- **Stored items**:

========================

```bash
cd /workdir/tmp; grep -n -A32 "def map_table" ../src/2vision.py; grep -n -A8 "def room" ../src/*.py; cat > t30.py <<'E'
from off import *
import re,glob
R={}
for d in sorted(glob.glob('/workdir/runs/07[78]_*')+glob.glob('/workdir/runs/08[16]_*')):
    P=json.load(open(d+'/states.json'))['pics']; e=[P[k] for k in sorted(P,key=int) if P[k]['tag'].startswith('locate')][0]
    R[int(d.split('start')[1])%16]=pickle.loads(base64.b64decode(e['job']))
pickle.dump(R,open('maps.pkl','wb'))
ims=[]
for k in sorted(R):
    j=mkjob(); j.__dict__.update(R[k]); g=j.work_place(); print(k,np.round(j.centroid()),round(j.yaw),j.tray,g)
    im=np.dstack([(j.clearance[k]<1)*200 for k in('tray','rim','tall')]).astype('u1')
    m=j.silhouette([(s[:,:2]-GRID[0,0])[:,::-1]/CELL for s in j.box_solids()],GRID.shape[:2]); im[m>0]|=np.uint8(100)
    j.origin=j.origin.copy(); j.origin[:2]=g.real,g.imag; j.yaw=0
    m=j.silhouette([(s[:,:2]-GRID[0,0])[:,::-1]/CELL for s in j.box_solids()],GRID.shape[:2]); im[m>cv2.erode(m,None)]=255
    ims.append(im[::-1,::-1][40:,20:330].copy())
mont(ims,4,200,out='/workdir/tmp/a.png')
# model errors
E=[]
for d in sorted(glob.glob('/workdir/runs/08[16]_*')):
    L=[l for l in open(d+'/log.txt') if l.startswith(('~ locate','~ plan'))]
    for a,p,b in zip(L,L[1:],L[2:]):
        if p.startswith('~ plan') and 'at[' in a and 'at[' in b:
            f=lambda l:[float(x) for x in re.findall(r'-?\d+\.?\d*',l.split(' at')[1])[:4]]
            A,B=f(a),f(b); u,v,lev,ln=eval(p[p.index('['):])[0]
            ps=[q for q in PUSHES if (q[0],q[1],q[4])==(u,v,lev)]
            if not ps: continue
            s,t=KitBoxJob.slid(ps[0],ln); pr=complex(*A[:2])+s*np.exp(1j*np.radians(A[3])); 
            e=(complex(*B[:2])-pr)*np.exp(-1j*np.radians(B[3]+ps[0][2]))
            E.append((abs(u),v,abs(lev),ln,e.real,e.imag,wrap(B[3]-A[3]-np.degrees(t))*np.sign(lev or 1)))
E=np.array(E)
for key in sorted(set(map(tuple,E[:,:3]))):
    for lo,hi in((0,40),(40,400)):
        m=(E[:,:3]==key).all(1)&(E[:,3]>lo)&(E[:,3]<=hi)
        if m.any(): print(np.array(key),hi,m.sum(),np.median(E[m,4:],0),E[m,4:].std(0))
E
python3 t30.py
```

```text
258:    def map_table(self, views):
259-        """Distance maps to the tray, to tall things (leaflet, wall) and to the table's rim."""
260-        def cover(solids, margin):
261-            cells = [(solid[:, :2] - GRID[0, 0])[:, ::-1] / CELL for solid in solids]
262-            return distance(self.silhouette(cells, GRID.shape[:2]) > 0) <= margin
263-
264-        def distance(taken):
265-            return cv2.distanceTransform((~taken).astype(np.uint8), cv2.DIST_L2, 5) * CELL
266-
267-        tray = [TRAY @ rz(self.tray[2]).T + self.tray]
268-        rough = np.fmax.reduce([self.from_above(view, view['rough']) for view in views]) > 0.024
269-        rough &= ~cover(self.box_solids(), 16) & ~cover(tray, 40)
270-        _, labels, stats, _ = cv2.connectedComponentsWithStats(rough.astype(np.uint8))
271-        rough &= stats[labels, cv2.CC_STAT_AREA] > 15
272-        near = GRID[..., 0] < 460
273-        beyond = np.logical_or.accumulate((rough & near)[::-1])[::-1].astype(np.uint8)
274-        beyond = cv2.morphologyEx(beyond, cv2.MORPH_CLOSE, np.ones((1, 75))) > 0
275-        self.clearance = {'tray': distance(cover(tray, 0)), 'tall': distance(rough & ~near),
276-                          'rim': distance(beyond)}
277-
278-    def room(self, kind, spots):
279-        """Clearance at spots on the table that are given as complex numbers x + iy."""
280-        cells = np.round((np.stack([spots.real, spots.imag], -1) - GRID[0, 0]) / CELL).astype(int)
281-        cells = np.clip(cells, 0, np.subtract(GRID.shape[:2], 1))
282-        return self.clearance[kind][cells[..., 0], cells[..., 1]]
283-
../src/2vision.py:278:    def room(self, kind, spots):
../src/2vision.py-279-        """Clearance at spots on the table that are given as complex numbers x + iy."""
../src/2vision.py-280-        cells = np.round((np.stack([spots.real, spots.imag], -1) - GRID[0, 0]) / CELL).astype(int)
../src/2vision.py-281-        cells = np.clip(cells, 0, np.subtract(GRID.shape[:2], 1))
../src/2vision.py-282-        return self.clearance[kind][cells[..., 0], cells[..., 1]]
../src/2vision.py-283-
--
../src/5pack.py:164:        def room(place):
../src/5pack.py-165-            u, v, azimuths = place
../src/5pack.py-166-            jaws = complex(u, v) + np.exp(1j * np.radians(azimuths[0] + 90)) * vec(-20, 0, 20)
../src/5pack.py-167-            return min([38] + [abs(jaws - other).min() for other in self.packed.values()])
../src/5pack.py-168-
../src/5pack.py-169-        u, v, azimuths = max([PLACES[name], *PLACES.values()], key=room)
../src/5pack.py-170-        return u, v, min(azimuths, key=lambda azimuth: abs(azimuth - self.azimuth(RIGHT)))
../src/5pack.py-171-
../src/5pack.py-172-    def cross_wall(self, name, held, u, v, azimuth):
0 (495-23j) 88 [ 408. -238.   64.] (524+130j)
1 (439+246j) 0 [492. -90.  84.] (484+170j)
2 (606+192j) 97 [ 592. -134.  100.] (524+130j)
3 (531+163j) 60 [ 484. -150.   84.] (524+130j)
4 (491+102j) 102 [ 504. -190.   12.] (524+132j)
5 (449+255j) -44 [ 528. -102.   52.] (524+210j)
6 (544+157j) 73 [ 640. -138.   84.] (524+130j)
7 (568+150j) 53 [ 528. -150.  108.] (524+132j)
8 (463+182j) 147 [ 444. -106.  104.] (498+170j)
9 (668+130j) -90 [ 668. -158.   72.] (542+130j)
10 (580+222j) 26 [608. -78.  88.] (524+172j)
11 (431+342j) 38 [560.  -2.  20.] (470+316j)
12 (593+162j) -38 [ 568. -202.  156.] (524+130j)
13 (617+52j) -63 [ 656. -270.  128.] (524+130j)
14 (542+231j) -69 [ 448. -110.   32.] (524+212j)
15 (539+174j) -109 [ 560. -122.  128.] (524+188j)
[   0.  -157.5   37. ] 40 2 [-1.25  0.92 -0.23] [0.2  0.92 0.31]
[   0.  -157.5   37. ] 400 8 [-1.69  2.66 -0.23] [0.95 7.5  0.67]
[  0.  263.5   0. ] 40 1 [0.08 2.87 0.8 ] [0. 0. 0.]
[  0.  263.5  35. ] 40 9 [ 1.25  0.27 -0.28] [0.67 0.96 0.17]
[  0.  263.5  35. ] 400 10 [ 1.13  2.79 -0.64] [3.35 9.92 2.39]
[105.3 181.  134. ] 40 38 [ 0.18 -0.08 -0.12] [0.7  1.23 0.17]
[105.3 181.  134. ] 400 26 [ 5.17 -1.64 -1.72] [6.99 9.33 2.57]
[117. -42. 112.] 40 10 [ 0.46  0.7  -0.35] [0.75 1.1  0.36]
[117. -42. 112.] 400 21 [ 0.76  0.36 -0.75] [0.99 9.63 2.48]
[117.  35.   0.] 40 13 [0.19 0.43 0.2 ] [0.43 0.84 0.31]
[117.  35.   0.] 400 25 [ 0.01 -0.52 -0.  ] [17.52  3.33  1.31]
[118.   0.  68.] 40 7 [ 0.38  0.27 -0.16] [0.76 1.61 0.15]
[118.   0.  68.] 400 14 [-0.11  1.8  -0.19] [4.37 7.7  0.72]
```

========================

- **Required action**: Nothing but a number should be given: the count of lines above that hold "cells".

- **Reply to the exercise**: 8